Innovation in Game-Based Fitness: Catching up with Jordan Morris

Innovation in Game-Based Fitness: Catching up with Jordan Morris

At Ergatta, design is at the forefront of everything we do. When our three co-founders first came up with the concept for Ergatta, they made the decision early on to adopt a premium aesthetic, both from a software and a hardware perspective. It was only fitting that Ergatta’s very first hire was our Director of Product Design, Jordan Morris.

It’s impossible to quantify or summarize the impact that Jordan’s work has had on the Ergatta experience, and his work continues to fuel the continuous innovation of our game-based fitness platform. We caught up with Jordan this week to ask: how do you approach designing something from the ground up? As Ergatta has evolved, what are some of the best practices you've learned regarding innovative design?

From Jordan Morris (Director of Product Design, Ergatta):?

From the very beginning, we’ve put a premium on high-quality design at Ergatta, from the function to the look and feel of our experiences.

We lean into UX fundamentals that revolve around our users because personal fitness is just that: personal. Everyone has a unique approach toward their fitness regimen, so it’s incumbent on us to understand what our customers care about if we want to design something that is genuinely impactful. What are their goals? What helps or prevents them from establishing and maintaining strong fitness habits? What do they say versus what they do? Having a clear sense of our users’ perspectives and behaviors informs how our software should flow and feel, what we should highlight or minimize in its design.

Among our community, we leverage direct communication and hands-on work with Ergatta members in user interviews, surveys, and remote usability tests to see how our designs perform. More indirectly, to get a more dispassionate view on a newly-designed feature or game, we might perform A/B tests or unmoderated usability tests with follow-up questions.

Internally, we’re big on creating the space for those similarly unique perspectives to be voiced among our team in user diaries, creative workshops, and open-ended brainstorming sessions. All of that combines to paint us a comprehensive picture about which designs we should pursue and why.

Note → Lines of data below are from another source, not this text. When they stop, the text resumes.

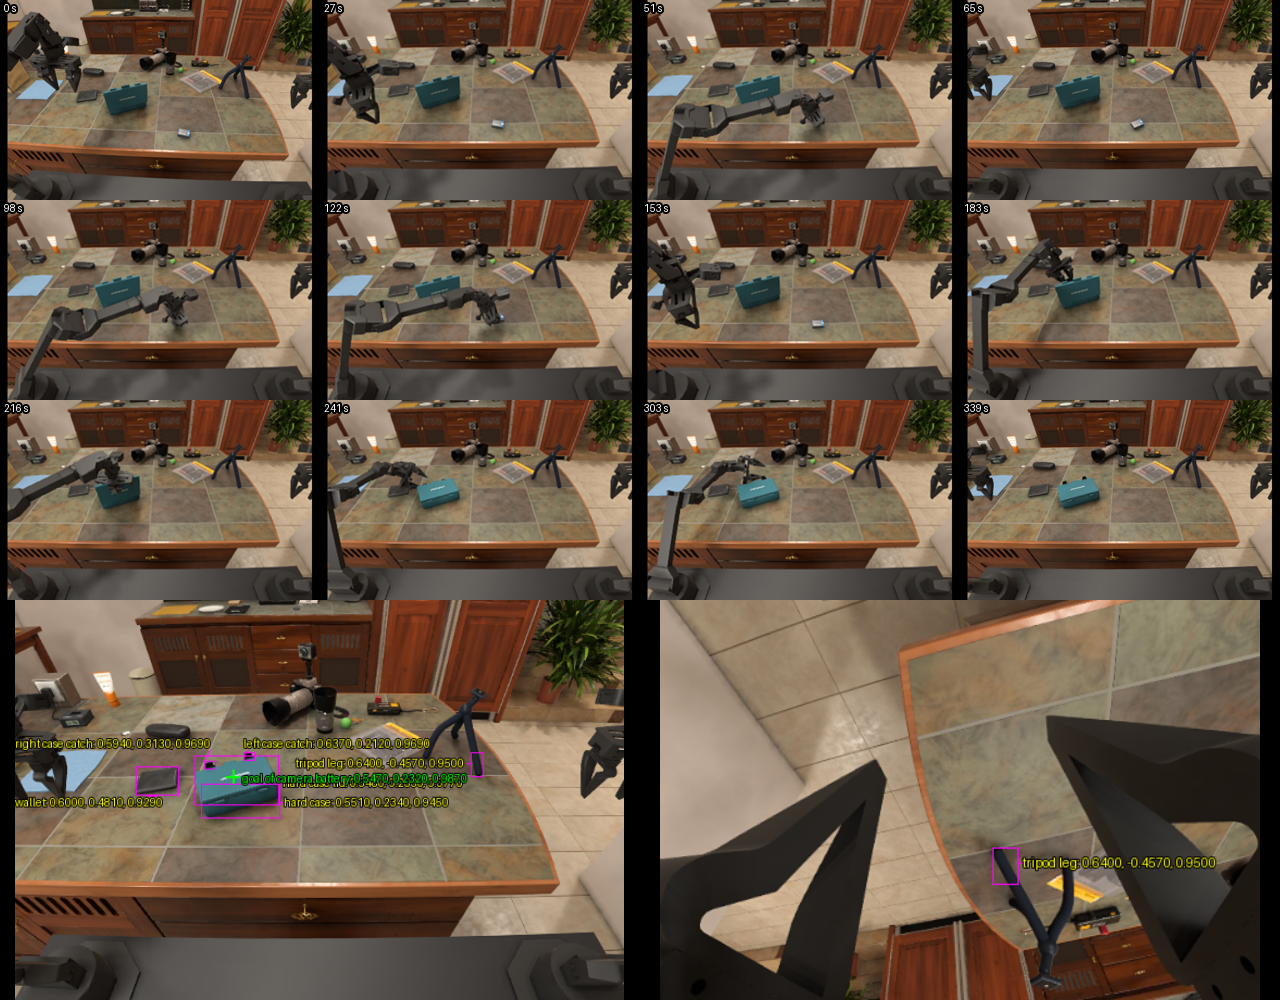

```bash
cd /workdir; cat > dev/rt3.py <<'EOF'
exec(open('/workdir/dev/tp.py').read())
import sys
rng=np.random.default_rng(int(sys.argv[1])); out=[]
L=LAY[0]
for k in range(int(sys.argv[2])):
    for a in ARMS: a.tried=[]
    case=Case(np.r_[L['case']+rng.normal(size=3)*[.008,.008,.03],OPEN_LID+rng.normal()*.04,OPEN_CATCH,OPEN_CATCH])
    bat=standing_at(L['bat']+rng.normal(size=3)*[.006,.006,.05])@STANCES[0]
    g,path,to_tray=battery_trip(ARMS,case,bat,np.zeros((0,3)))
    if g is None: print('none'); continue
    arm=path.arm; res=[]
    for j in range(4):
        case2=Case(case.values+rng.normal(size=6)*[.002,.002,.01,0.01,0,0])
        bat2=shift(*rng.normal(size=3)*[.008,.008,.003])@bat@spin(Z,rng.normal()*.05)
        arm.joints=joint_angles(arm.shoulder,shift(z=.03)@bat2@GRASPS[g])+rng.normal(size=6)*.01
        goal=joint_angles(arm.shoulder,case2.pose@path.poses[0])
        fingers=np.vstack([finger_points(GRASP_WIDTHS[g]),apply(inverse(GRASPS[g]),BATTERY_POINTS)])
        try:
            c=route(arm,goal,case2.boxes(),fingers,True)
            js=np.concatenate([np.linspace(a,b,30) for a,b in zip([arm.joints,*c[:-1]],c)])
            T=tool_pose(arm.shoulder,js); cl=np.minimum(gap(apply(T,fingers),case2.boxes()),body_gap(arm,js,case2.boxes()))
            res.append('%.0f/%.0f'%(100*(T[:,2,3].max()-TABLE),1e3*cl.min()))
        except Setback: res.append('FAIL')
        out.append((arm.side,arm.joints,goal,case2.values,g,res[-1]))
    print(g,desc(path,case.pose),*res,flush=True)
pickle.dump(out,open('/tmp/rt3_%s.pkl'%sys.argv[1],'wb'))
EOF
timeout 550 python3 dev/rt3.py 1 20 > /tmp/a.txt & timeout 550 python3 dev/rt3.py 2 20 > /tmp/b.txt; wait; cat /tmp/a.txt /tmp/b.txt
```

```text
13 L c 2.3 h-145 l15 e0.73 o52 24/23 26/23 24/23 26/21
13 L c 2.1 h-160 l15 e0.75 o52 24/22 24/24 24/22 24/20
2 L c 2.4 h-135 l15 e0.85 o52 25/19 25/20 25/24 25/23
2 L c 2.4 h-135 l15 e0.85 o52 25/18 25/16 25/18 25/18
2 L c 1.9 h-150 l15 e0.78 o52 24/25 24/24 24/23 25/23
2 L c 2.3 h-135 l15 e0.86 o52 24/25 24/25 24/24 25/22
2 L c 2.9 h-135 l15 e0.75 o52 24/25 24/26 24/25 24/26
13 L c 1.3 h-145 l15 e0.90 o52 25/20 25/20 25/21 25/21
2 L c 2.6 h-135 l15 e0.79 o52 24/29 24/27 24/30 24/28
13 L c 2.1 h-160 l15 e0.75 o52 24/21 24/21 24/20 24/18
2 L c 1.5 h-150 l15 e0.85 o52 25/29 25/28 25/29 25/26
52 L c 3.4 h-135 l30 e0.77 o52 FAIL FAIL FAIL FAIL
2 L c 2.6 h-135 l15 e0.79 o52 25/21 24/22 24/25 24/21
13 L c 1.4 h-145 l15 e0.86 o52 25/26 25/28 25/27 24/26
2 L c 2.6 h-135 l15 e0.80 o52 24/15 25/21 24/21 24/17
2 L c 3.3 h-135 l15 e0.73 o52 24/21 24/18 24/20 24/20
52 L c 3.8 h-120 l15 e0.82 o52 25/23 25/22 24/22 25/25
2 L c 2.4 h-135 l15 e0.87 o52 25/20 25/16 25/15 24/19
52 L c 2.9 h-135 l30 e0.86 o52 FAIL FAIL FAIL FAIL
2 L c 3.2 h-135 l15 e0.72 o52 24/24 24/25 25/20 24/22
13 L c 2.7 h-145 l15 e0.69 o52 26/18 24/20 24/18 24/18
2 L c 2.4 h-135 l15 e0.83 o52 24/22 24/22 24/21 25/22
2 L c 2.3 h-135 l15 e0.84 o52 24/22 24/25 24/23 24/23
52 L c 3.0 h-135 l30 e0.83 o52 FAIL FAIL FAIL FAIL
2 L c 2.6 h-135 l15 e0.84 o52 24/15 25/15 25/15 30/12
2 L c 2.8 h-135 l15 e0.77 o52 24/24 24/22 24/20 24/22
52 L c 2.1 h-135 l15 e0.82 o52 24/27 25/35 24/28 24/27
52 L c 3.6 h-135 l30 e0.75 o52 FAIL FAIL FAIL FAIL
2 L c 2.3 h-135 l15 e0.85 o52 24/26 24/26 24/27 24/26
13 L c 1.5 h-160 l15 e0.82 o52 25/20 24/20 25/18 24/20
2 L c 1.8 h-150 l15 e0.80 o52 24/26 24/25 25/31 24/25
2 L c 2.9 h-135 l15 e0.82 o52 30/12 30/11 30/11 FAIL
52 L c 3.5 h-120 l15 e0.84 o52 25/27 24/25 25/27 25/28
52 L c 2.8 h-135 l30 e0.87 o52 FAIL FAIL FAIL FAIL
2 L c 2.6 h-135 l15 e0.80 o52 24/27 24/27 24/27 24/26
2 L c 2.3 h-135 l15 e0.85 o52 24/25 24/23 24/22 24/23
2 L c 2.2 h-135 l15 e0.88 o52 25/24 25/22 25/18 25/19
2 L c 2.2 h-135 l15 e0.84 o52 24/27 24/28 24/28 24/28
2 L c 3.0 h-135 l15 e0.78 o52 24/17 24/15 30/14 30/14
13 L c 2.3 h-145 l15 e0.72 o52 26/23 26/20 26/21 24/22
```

It’s never perfect, and sometimes we still miss, but those misses are—excitingly—often revelatory in helping us to understand how we can better serve people on their fitness journeys.

Yet when we’re charting new territory, it’s key for us to be flexible about how much research we need to do, and when we need to do it. We can’t innovate if we’re not delivering new features, so we have to be surgical about when we’ll invest more or less in user research. In instances where we want to move more quickly, we’ll lean into our already-learned insights, make educated guesses, and simply spot-check with users to ensure we’re not making any huge missteps before marching forward with a concept.